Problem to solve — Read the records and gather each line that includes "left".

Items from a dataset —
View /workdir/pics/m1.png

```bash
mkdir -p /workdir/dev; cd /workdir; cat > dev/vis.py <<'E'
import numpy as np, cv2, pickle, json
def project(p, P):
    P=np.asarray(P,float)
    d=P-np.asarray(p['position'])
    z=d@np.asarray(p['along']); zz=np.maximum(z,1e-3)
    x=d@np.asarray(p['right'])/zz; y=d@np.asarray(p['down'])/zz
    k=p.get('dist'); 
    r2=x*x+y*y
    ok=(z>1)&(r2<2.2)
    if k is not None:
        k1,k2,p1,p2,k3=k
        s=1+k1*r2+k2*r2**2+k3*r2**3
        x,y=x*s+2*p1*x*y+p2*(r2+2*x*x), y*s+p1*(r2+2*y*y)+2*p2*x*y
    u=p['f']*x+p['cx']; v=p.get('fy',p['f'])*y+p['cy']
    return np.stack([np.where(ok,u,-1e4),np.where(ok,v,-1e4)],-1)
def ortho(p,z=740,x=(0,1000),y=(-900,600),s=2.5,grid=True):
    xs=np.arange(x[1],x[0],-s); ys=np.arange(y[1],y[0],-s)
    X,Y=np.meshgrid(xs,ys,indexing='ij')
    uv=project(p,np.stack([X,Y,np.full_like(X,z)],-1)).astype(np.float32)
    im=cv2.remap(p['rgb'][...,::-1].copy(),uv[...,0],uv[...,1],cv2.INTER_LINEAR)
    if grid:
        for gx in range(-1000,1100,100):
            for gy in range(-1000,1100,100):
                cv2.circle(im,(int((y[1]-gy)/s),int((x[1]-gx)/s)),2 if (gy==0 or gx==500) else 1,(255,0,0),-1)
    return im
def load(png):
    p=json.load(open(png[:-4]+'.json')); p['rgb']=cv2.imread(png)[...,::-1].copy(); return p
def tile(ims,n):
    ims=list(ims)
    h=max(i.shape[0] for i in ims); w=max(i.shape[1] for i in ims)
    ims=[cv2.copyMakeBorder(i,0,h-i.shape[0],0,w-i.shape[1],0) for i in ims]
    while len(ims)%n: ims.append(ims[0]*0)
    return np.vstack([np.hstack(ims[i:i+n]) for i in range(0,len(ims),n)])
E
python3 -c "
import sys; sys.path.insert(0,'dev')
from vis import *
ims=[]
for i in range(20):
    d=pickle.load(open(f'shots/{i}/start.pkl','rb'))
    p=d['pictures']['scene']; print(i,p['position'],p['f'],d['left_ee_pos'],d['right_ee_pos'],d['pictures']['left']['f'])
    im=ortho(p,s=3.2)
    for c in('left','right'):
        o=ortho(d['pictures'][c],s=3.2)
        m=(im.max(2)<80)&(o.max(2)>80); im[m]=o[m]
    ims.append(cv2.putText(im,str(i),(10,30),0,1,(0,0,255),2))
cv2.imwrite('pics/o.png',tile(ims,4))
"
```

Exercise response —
    p=d['pictures']['scene']; print(i,p['position'],p['f'],d['left_ee_pos'],d['right_ee_pos'],d['pictures']['left']['f'])
    for c in('left','right'):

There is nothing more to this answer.